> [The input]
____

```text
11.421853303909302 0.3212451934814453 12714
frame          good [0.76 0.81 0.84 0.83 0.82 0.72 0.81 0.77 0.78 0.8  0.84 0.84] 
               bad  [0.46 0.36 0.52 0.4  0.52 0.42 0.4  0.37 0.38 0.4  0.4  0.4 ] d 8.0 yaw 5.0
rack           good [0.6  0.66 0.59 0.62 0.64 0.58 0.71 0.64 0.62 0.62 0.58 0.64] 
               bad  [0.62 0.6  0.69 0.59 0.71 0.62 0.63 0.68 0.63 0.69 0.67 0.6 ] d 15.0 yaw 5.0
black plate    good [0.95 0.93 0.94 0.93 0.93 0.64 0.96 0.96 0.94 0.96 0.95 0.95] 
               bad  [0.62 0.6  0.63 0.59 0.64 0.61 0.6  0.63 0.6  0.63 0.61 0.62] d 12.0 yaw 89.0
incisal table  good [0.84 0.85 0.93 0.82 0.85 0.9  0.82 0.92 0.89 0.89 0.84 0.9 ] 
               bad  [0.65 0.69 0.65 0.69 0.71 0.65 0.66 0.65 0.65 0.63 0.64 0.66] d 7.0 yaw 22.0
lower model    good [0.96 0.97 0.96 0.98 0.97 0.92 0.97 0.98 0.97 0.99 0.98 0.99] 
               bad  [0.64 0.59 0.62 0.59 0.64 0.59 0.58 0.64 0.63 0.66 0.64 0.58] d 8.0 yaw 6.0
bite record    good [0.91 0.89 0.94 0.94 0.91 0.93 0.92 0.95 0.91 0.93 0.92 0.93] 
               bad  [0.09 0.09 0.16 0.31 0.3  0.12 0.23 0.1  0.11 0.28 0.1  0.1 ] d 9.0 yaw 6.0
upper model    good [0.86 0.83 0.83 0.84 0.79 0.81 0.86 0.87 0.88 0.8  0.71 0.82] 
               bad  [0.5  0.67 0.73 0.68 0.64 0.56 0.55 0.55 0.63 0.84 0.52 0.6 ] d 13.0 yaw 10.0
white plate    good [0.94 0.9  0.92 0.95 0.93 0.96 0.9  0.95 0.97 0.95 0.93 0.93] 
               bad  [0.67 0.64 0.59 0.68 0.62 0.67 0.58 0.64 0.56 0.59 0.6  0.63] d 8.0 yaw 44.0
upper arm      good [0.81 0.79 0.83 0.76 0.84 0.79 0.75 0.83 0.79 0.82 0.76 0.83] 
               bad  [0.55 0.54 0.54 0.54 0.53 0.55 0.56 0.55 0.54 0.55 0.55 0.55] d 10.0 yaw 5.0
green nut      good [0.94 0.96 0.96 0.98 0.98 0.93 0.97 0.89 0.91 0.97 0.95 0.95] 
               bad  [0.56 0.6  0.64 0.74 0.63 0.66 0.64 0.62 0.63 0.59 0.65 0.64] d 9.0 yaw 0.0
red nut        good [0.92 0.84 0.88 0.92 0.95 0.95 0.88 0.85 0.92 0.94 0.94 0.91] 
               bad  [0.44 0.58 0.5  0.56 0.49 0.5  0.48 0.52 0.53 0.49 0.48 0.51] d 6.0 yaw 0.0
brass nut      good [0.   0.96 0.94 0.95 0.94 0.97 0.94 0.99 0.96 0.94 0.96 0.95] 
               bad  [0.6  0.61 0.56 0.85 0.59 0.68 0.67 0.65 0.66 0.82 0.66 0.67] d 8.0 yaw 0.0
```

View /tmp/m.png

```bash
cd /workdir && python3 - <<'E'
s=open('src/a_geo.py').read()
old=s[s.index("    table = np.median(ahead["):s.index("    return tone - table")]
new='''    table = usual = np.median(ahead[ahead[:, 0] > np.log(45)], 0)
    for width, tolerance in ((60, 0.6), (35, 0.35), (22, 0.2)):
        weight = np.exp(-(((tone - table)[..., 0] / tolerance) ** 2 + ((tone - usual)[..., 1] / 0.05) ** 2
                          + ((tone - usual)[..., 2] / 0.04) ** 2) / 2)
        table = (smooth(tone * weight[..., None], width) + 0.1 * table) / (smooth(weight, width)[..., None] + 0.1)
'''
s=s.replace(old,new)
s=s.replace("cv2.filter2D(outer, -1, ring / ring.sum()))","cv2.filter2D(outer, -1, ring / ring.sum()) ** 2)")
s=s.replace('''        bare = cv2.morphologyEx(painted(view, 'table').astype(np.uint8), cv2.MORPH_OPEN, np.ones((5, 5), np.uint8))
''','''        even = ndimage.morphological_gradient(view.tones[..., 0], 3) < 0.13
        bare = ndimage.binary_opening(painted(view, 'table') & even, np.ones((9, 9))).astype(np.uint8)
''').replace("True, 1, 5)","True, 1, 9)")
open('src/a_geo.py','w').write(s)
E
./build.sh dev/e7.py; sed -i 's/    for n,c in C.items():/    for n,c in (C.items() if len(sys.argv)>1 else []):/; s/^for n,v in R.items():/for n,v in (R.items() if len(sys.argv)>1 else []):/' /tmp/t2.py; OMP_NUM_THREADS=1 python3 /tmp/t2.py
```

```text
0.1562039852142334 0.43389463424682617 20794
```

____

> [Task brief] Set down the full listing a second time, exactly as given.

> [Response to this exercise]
```text
11.421853303909302 0.3212451934814453 12714
frame          good [0.76 0.81 0.84 0.83 0.82 0.72 0.81 0.77 0.78 0.8  0.84 0.84] 
               bad  [0.46 0.36 0.52 0.4  0.52 0.42 0.4  0.37 0.38 0.4  0.4  0.4 ] d 8.0 yaw 5.0
rack           good [0.6  0.66 0.59 0.62 0.64 0.58 0.71 0.64 0.62 0.62 0.58 0.64] 
               bad  [0.62 0.6  0.69 0.59 0.71 0.62 0.63 0.68 0.63 0.69 0.67 0.6 ] d 15.0 yaw 5.0
black plate    good [0.95 0.93 0.94 0.93 0.93 0.64 0.96 0.96 0.94 0.96 0.95 0.95] 
               bad  [0.62 0.6  0.63 0.59 0.64 0.61 0.6  0.63 0.6  0.63 0.61 0.62] d 12.0 yaw 89.0
incisal table  good [0.84 0.85 0.93 0.82 0.85 0.9  0.82 0.92 0.89 0.89 0.84 0.9 ] 
               bad  [0.65 0.69 0.65 0.69 0.71 0.65 0.66 0.65 0.65 0.63 0.64 0.66] d 7.0 yaw 22.0
lower model    good [0.96 0.97 0.96 0.98 0.97 0.92 0.97 0.98 0.97 0.99 0.98 0.99] 
               bad  [0.64 0.59 0.62 0.59 0.64 0.59 0.58 0.64 0.63 0.66 0.64 0.58] d 8.0 yaw 6.0
bite record    good [0.91 0.89 0.94 0.94 0.91 0.93 0.92 0.95 0.91 0.93 0.92 0.93] 
               bad  [0.09 0.09 0.16 0.31 0.3  0.12 0.23 0.1  0.11 0.28 0.1  0.1 ] d 9.0 yaw 6.0
upper model    good [0.86 0.83 0.83 0.84 0.79 0.81 0.86 0.87 0.88 0.8  0.71 0.82] 
               bad  [0.5  0.67 0.73 0.68 0.64 0.56 0.55 0.55 0.63 0.84 0.52 0.6 ] d 13.0 yaw 10.0
white plate    good [0.94 0.9  0.92 0.95 0.93 0.96 0.9  0.95 0.97 0.95 0.93 0.93] 
               bad  [0.67 0.64 0.59 0.68 0.62 0.67 0.58 0.64 0.56 0.59 0.6  0.63] d 8.0 yaw 44.0
upper arm      good [0.81 0.79 0.83 0.76 0.84 0.79 0.75 0.83 0.79 0.82 0.76 0.83] 
               bad  [0.55 0.54 0.54 0.54 0.53 0.55 0.56 0.55 0.54 0.55 0.55 0.55] d 10.0 yaw 5.0
green nut      good [0.94 0.96 0.96 0.98 0.98 0.93 0.97 0.89 0.91 0.97 0.95 0.95] 
               bad  [0.56 0.6  0.64 0.74 0.63 0.66 0.64 0.62 0.63 0.59 0.65 0.64] d 9.0 yaw 0.0
red nut        good [0.92 0.84 0.88 0.92 0.95 0.95 0.88 0.85 0.92 0.94 0.94 0.91] 
               bad  [0.44 0.58 0.5  0.56 0.49 0.5  0.48 0.52 0.53 0.49 0.48 0.51] d 6.0 yaw 0.0
brass nut      good [0.   0.96 0.94 0.95 0.94 0.97 0.94 0.99 0.96 0.94 0.96 0.95] 
               bad  [0.6  0.61 0.56 0.85 0.59 0.68 0.67 0.65 0.66 0.82 0.66 0.67] d 8.0 yaw 0.0
```

View /tmp/m.png

```bash
cd /workdir && python3 - <<'E'
s=open('src/a_geo.py').read()
old=s[s.index("    table = np.median(ahead["):s.index("    return tone - table")]
new='''    table = usual = np.median(ahead[ahead[:, 0] > np.log(45)], 0)
    for width, tolerance in ((60, 0.6), (35, 0.35), (22, 0.2)):
        weight = np.exp(-(((tone - table)[..., 0] / tolerance) ** 2 + ((tone - usual)[..., 1] / 0.05) ** 2
                          + ((tone - usual)[..., 2] / 0.04) ** 2) / 2)
        table = (smooth(tone * weight[..., None], width) + 0.1 * table) / (smooth(weight, width)[..., None] + 0.1)
'''
s=s.replace(old,new)
s=s.replace("cv2.filter2D(outer, -1, ring / ring.sum()))","cv2.filter2D(outer, -1, ring / ring.sum()) ** 2)")
s=s.replace('''        bare = cv2.morphologyEx(painted(view, 'table').astype(np.uint8), cv2.MORPH_OPEN, np.ones((5, 5), np.uint8))
''','''        even = ndimage.morphological_gradient(view.tones[..., 0], 3) < 0.13
        bare = ndimage.binary_opening(painted(view, 'table') & even, np.ones((9, 9))).astype(np.uint8)
''').replace("True, 1, 5)","True, 1, 9)")
open('src/a_geo.py','w').write(s)
E
./build.sh dev/e7.py; sed -i 's/    for n,c in C.items():/    for n,c in (C.items() if len(sys.argv)>1 else []):/; s/^for n,v in R.items():/for n,v in (R.items() if len(sys.argv)>1 else []):/' /tmp/t2.py; OMP_NUM_THREADS=1 python3 /tmp/t2.py
```

```text
0.1562039852142334 0.43389463424682617 20794
```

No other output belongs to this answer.